Обернувшись, я увидела на ведущих к выходу ступенях уже знакомую девушку.

В этот день вместо потертых джинсов и клетчатой рубахи она была одета в цветастую юбку до пят и бесформенную шерстяную кофту. На ногах красовались грубые ботинки на толстой подошве, а голова сияла всеми цветами радуги. Тому, кто хоть раз видел это колоритное создание, забыть его уже было не под силу. И я не была исключением. Одного взгляда хватило, чтобы узнать в девушке давешнюю Люсю. Как и накануне, она была нагружена под завязку, но теперь вместо внушительной стопки канцелярских папок держала в каждой руке по огромной хозяйственной сумке.

— Все хохмишь? — ухмыльнулся охранник.

Согнувшись в три погибели под тяжестью непомерной ноши, Люся в сторону говорящего даже не взглянула и лишь сердито проворчала:

— Тебе б такие хохмы. Нагрузили, как ломовую лошадь, и давай, Люся, тащи этот хлам на край Москвы. А до Теплого Стана, между прочим, не близко, и я тут курьером числюсь, а не грузчиком.

— Машину не дали? — посочувствовал мужчина.

— Эти дадут! Догонят и еще дадут. Такие, как я, для Ленки не люди, — прошипела Люся, с усилием пропихивая тяжело набитые баулы в проем двери.

Забыв о своем недавнем собеседнике, я сорвалась с места и устремилась следом. Перехватив ее на тротуаре в нескольких шагах от выхода, я небрежно предложила:

— Вам, я слышала, в Теплый Стан? Давайте подвезу. Мне по пути.

В это раз я была без грима, а так как мой истинный облик даже отдаленно не напоминал вчерашнюю «журналистку», то разоблачения я не боялась.

Люся бухнула сумки на асфальт и категорично заявила:

— Адресом ошиблась. У меня на тачку денег нет.

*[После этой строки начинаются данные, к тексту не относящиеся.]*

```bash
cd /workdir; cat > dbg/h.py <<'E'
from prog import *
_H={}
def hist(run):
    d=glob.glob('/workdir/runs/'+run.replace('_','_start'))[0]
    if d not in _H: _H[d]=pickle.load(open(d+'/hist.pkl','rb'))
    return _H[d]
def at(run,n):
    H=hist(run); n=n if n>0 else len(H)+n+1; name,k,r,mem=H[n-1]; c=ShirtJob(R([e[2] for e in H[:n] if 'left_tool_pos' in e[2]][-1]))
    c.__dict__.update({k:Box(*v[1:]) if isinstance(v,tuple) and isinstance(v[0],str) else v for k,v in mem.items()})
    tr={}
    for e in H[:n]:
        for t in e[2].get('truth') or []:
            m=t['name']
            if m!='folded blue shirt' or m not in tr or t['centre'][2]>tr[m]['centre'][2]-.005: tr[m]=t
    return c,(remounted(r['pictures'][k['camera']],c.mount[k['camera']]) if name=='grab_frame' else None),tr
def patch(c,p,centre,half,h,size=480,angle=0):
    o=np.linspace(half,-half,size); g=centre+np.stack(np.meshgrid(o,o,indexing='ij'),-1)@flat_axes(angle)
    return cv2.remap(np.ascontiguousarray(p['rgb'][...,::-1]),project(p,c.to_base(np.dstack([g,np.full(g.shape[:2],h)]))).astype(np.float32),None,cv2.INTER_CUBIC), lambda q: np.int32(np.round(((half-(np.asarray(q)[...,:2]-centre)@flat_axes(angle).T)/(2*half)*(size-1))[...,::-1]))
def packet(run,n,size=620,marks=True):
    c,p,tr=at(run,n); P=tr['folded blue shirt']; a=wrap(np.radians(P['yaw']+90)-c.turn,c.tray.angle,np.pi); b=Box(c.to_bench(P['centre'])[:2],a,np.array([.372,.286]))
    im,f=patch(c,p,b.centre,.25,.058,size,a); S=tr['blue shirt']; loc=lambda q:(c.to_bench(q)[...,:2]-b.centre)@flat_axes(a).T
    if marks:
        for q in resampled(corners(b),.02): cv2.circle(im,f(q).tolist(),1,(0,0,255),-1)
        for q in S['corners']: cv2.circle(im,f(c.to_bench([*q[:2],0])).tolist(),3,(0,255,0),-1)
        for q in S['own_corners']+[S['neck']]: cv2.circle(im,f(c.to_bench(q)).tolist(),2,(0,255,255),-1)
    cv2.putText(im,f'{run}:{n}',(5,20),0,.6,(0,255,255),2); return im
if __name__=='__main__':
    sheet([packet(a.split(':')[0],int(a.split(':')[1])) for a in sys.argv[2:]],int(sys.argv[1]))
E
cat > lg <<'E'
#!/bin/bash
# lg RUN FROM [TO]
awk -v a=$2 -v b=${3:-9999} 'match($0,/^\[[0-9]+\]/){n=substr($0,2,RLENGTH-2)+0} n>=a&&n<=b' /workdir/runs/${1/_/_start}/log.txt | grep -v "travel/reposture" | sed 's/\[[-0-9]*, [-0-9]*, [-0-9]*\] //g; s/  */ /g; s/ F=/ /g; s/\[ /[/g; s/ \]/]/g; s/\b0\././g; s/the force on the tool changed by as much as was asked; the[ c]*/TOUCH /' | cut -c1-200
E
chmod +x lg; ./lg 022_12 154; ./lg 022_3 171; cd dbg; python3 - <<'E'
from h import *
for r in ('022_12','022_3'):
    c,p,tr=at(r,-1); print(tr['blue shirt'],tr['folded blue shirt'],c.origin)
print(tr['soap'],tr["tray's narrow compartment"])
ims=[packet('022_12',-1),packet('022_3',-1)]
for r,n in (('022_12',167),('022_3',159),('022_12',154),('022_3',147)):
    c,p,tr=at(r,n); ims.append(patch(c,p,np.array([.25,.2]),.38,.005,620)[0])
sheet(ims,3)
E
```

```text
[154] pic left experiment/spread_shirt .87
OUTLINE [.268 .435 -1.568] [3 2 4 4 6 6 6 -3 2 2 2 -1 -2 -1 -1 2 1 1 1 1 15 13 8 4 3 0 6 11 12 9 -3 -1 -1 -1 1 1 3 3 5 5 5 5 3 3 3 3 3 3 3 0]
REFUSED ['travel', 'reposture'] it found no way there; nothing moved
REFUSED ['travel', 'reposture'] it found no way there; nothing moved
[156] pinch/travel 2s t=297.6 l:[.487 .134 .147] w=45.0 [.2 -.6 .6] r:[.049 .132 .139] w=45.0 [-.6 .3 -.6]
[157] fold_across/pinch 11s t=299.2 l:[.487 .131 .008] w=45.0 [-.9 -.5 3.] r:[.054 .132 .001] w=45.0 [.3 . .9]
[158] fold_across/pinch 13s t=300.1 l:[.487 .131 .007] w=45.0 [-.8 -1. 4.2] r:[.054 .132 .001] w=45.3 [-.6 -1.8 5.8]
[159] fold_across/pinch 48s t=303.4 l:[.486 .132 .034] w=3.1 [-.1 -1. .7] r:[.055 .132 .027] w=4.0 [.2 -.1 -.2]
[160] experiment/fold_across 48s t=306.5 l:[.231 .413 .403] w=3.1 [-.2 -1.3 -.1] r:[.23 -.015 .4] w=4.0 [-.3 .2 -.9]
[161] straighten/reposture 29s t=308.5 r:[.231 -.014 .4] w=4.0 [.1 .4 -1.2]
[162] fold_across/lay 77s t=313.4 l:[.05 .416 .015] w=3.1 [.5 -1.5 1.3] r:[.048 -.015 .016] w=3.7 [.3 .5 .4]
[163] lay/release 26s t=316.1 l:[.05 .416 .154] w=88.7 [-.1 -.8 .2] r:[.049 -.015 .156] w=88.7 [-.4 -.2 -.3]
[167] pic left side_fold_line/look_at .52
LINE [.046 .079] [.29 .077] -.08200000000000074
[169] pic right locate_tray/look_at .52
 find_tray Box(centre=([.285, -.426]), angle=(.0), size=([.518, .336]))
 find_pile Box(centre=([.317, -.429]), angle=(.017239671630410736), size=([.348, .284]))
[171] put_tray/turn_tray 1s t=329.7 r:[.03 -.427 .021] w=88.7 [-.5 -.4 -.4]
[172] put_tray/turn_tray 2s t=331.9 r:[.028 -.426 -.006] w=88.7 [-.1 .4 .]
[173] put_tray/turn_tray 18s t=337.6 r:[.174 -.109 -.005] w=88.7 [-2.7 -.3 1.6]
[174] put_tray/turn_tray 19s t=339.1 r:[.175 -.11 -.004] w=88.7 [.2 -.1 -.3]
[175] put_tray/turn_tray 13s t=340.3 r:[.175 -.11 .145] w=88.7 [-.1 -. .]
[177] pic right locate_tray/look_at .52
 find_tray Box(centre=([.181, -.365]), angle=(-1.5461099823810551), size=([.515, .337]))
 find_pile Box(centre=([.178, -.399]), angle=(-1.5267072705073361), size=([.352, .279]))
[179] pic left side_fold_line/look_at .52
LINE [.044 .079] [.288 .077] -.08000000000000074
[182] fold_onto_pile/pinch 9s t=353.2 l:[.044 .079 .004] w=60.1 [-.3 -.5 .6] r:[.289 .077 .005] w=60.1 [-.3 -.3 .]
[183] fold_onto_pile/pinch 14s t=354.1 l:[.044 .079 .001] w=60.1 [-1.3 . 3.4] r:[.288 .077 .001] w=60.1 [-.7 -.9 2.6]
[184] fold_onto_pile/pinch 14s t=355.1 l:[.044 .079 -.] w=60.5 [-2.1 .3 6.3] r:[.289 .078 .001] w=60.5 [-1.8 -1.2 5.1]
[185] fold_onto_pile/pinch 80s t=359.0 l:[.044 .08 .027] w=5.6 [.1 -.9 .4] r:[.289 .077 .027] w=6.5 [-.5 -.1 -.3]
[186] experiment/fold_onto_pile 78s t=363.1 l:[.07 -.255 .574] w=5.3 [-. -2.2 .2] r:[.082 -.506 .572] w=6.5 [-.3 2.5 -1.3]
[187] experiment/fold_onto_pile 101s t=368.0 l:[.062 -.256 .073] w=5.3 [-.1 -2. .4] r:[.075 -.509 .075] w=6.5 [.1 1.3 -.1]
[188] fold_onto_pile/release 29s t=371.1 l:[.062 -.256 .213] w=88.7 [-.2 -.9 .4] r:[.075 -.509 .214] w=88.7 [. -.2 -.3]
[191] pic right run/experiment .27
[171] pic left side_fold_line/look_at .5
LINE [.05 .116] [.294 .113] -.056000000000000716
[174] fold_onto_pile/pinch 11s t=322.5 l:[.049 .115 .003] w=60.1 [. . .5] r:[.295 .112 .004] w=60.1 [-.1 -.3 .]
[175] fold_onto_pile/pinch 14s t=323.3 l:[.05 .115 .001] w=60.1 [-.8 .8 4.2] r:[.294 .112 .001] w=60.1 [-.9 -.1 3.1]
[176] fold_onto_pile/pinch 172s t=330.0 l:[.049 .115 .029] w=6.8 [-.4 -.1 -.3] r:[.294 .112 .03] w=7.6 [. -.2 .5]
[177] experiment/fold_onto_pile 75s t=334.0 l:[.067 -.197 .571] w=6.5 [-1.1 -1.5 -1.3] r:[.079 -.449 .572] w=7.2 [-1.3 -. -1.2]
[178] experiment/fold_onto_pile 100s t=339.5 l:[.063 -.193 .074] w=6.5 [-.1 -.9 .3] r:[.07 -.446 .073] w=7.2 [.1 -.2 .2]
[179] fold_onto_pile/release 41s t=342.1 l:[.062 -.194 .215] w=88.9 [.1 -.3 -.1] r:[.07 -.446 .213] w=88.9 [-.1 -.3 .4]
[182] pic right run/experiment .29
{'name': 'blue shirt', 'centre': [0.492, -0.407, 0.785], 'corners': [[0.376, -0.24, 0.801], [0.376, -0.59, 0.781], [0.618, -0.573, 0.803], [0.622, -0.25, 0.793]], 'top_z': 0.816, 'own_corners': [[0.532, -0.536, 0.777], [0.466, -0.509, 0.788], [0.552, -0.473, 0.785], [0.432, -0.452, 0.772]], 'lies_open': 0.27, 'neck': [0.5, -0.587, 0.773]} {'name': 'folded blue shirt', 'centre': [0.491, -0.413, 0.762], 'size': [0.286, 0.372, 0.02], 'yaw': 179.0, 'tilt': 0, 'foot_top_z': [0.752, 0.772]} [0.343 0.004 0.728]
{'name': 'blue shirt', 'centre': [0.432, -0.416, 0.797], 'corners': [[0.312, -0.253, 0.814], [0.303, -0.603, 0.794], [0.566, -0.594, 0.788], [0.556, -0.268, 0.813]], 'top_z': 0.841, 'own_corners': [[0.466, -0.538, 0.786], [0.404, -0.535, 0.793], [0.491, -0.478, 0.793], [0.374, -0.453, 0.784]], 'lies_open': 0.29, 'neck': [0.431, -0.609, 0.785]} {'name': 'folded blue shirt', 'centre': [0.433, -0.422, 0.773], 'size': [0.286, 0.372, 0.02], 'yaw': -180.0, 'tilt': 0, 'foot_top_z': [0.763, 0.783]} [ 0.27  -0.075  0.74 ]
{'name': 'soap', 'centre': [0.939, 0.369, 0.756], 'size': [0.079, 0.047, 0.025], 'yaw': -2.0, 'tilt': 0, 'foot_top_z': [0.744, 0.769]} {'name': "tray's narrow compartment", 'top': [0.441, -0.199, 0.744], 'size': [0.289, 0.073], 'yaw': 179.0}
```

— Зачем же так? — обиделась я. — Я без всякой корысти предложила.

— Добрая? — ехидно прищурилась она.

Я молча пожала плечами.

Люся несколько секунд разглядывала меня, но перспектива тащить баулы на себе через весь город ее все-таки не грела, и девушка милостиво кивнула:

— Ну, если без денег, тогда поехали.

Когда совместными усилиями нам наконец удалось запихнуть неподъемные Люсины сумки в багажник, я перевела дыхание и поинтересовалась:

— Чем это они набиты? Камнями?

— Документами, — широко улыбнулась Люся. — Мадам очищает офис от лишнего хлама, вот и приказала свезти все в усадьбу.

— Усадьба в Теплом Стане раскинулась? — насмешливо спросила я.

Расположившись рядом со мной, Люся искренне наслаждалась комфортом, а потому была миролюбива и в ответ лишь добродушно усмехнулась:

— Где там! «Теплый Стан» — это ж станция метро, а от нее надо еще двадцать минут на маршрутке пилить.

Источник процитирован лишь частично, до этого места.